John Dewey received his undergraduate education at the University of Vermont (1879), pursued post-graduate studies at Johns Hopkins (1884), first joined the University of Chicago faculty from 1894-1904, and spent the rest of his academic career at Columbia University until his retirement in 1930. Philosophically, Dewey was decidely anti-positivist, seeing science as a constant process of exploration. Knowledge as an absolute was anathema to the idea of discovery and experiential learning which were foundational in the way Dewey viewed all fields. Dewey embraced a naturalistic and biological conception of "the living organism as fundamentally bound up with its environment and engaged continually in a myriad of interactions" (p. 8). The idea of "pragmatism" was imbedded in this view and proposed that "an idea may be defined in terms of the practical effects that the idea's object may be said to have" (p. 8) - a practical, applied, and purposeful way of ideating. The idea also contributed to the notion that specializations (i.e. "scientism") were confining and that a scholar ought to be a roving inquirer in search of understanding.
Dewey believed that "the entire life of the mind can be explained within a three-stage model of sensation, idea, and response" (p. 42). These three elements are the foundation for "reflective thinking" which "starts from the presence of a problem (sensation), and.... its first business is to become clear as to what the problem is and why it is a problem (ideation)" (p. 60). Experimental inquiry can then proceed to hypothesizing and testing with these two steps contributing to loop learning that refines knowledge, identifies new problems, and pursues the process yet again (response). Dewey preferred to call this cycle "instrumentalism" rather than pragmatism that was often used to describe his philosophy (p. 68).
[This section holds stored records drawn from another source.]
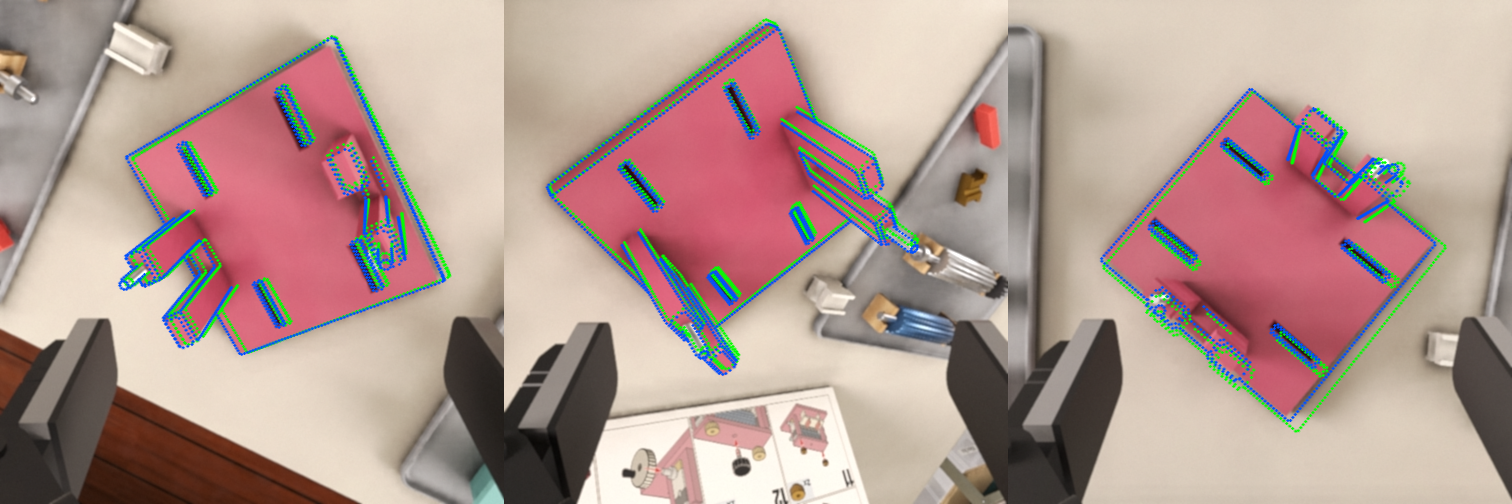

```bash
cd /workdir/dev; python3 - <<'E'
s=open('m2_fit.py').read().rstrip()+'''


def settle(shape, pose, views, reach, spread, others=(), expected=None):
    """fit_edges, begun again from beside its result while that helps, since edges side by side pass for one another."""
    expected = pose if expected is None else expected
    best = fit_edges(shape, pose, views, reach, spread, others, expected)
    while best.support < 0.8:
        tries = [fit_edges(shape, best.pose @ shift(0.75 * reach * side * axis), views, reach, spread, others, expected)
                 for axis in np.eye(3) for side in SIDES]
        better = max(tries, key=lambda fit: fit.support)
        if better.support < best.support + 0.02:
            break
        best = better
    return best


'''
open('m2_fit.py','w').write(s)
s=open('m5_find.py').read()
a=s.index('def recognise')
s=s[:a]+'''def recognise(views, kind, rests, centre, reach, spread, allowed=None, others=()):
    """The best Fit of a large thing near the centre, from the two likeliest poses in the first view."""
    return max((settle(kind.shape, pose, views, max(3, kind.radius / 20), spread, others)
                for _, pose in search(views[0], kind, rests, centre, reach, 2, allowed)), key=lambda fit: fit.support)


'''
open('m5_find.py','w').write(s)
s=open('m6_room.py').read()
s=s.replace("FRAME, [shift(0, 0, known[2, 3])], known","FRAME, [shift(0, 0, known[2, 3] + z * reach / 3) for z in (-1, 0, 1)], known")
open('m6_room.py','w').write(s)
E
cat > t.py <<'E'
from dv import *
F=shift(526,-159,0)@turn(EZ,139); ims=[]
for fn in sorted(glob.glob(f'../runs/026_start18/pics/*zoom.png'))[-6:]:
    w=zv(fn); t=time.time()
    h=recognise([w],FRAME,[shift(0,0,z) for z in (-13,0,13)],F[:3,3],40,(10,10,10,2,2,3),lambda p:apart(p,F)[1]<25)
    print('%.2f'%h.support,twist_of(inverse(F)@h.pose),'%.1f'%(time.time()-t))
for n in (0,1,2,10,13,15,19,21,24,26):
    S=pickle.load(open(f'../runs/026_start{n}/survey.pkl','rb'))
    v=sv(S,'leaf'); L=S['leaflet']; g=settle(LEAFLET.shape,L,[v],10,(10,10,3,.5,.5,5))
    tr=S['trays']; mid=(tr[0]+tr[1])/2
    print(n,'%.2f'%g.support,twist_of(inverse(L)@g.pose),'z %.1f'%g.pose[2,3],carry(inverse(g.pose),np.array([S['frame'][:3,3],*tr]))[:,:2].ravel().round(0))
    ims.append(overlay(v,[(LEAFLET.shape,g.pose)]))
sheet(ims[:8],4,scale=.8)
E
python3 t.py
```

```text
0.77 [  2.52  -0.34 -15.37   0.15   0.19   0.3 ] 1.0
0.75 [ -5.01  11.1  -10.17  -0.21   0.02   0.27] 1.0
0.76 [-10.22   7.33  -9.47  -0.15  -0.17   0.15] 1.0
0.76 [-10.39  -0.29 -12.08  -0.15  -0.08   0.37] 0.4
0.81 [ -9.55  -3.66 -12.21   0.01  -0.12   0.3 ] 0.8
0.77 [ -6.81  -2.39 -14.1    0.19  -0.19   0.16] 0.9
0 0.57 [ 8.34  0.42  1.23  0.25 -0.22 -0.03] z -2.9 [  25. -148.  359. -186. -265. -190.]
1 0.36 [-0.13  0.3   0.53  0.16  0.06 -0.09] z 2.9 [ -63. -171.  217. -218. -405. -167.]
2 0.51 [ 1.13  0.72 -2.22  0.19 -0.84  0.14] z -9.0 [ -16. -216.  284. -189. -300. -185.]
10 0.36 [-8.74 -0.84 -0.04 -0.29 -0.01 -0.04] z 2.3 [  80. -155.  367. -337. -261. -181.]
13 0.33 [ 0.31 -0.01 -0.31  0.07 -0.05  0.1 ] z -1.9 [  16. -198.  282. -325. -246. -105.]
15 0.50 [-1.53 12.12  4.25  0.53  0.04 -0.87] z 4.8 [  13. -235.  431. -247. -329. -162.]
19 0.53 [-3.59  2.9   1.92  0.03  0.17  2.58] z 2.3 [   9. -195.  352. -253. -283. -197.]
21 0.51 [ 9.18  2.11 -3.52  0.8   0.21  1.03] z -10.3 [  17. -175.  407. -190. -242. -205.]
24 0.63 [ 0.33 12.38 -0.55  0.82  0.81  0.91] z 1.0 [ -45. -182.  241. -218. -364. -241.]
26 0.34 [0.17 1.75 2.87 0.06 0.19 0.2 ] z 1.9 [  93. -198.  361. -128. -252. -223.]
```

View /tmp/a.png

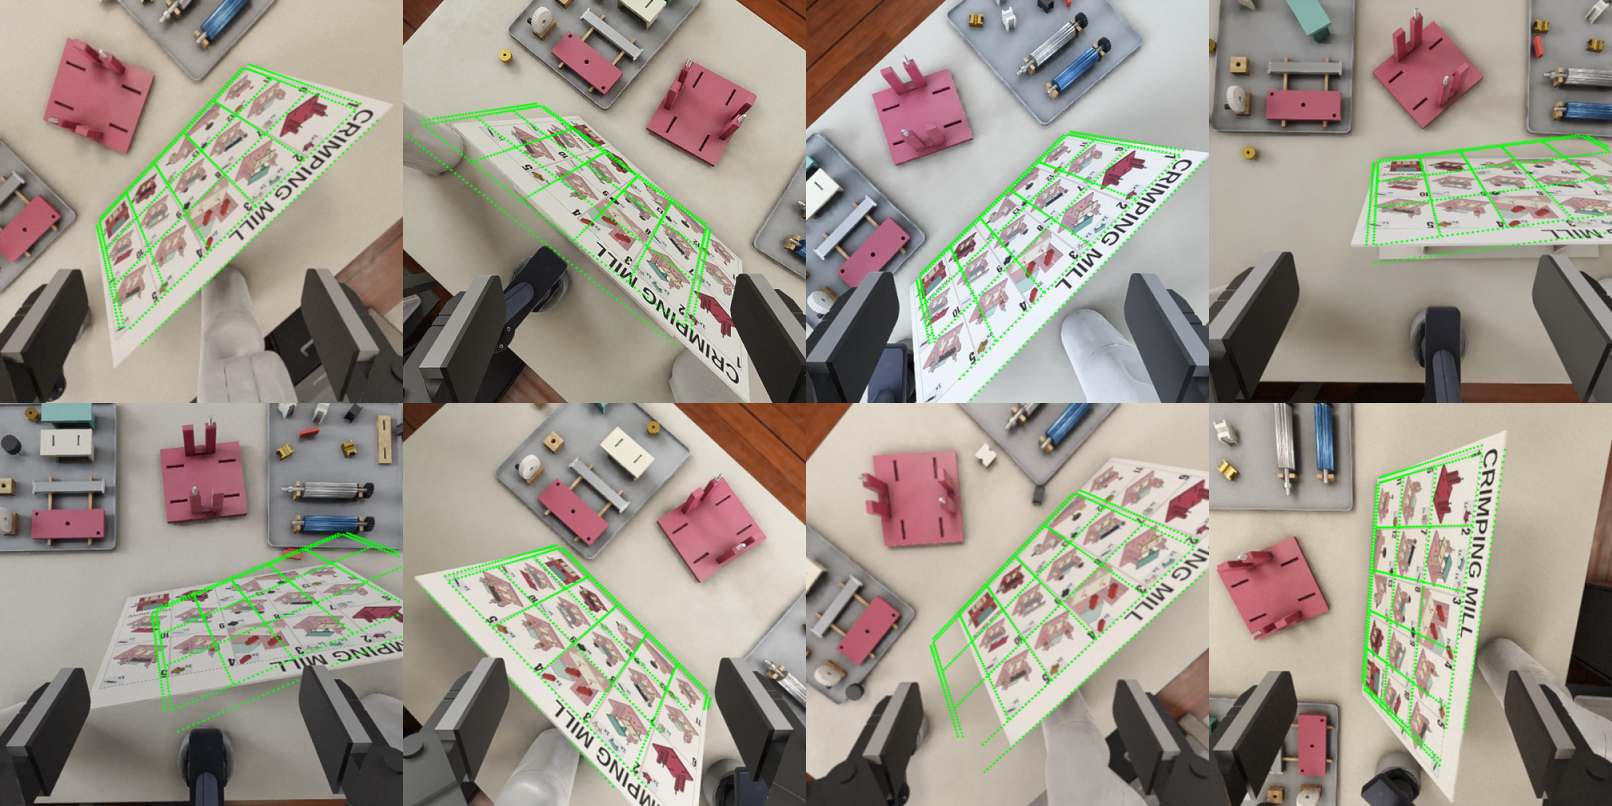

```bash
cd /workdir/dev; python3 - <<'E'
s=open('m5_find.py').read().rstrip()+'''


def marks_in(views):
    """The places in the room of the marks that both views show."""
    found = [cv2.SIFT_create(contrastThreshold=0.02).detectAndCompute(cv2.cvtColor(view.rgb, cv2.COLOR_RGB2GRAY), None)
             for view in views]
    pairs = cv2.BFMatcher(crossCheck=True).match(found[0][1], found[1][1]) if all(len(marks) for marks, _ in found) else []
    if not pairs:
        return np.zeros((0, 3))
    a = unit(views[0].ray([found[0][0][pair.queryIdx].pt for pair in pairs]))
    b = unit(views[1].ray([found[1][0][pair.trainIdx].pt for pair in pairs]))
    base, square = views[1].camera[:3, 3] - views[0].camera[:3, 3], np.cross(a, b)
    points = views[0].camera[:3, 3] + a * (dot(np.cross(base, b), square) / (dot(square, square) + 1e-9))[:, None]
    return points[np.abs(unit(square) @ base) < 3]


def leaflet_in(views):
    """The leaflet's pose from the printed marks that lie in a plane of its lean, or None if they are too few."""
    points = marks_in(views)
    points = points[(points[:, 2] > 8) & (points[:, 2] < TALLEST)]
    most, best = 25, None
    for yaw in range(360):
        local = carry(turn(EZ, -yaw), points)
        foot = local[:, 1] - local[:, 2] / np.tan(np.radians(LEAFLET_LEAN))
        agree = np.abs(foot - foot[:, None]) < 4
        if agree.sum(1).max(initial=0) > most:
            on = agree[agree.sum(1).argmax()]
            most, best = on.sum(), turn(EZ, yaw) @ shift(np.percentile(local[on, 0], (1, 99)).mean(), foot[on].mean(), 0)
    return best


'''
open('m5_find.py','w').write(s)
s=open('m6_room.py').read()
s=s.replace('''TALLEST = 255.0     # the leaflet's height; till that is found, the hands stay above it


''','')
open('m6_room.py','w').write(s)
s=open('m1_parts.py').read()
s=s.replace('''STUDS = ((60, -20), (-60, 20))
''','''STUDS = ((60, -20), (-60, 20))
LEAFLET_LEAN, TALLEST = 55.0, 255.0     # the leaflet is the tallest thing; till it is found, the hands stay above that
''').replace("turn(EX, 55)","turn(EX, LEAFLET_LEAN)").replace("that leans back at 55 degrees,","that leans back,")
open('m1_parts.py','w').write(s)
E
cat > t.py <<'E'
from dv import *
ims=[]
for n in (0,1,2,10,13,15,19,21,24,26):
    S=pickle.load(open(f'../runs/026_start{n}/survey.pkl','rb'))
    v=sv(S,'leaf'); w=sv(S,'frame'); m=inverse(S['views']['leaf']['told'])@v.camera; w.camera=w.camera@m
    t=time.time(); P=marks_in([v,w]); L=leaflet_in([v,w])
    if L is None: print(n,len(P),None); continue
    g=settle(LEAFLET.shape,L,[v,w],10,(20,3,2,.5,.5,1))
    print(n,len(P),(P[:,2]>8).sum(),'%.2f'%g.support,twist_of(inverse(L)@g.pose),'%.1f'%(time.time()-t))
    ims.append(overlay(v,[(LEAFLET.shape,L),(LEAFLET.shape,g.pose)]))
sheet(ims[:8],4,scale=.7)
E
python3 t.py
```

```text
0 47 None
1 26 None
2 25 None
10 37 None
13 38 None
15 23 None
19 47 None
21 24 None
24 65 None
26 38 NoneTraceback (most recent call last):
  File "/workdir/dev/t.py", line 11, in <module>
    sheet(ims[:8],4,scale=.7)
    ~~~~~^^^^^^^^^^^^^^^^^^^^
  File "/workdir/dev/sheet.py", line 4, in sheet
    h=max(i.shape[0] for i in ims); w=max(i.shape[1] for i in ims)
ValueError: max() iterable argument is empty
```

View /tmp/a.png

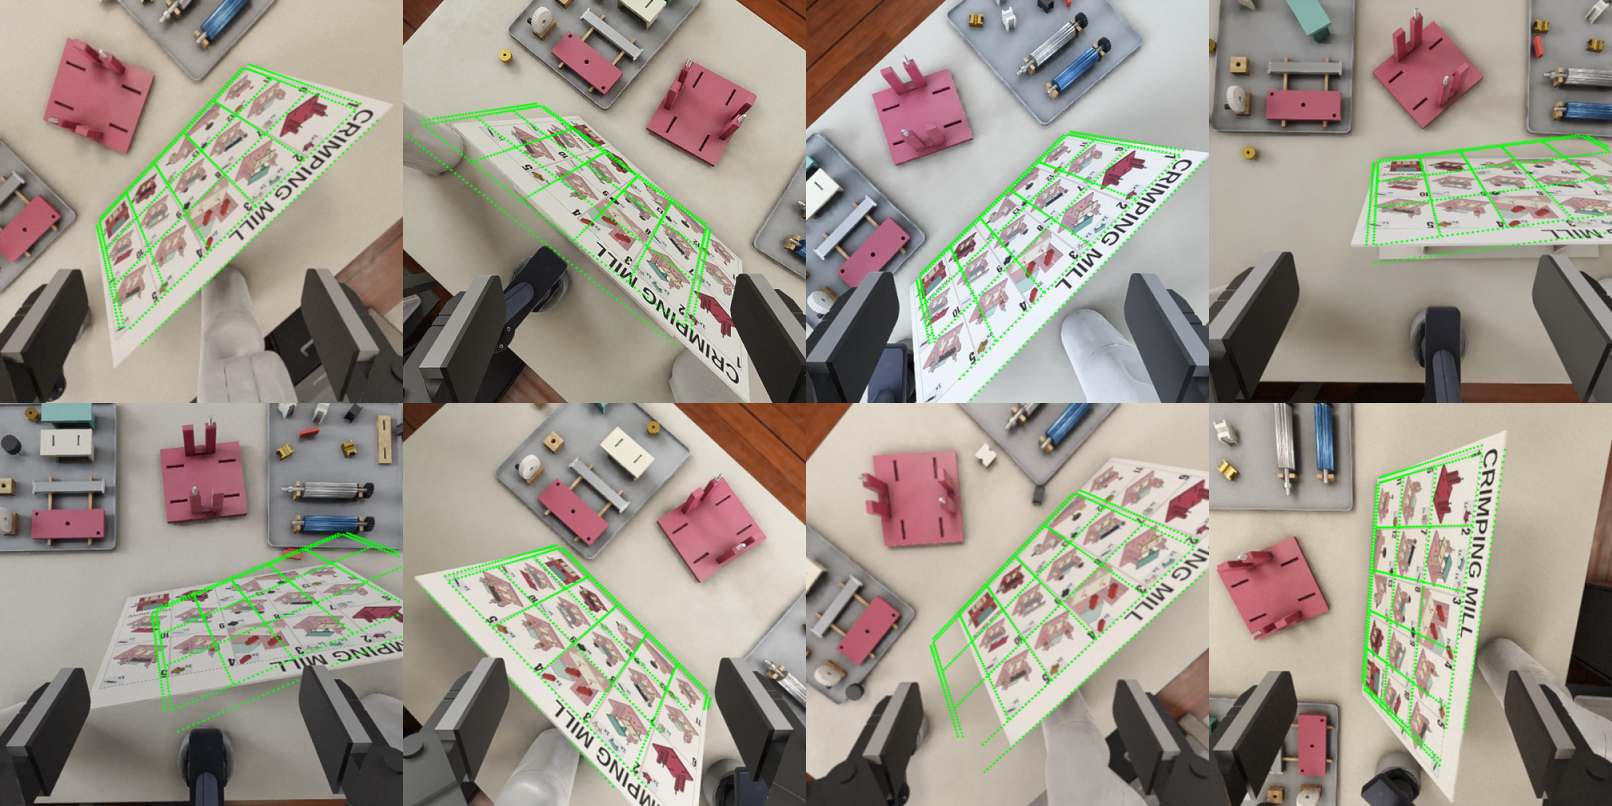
Human experiences, whether empirical, ethical, educational, aesthetic, religious or otherwise, are "profoundly rooted in a social and linguistic world" (p. 45) according to Dewey. The heart of useful knowledge then becomes understanding the relationship between means and consequences. This premise inspired Fairfield to explore each of these areas in depth. Given my interest in wholistic and leadership learning, I choose to focus on education in this post.
"A precondition of a viable democratic order is an educated citizenry" (p. 129). This was the core idea expressed in Democracy and Education (1916/1938). Dewey believed that the disconnection from students' experience, excessive information retention, and passivity were the primary challenges that had to be faced in democratic education. The alternative was classroom learning enhanced through inquiry and complemented by out-of-class experiences that resulted in continuous and integrated learning. He was not an "Ivory Tower" advocate nor a "student centered" learning proponent, believing that every learning interaction required teachers who guided rather than relying on independent exploratory activity by students. These ideas contributed to a view that "Liberty of mind, thought, inquiry, and discussion is not adjunct of education but an indispensable ingredient of it" (p. 152). John Dewey's Philosophy of Education reiterates the above points about education in a brief video.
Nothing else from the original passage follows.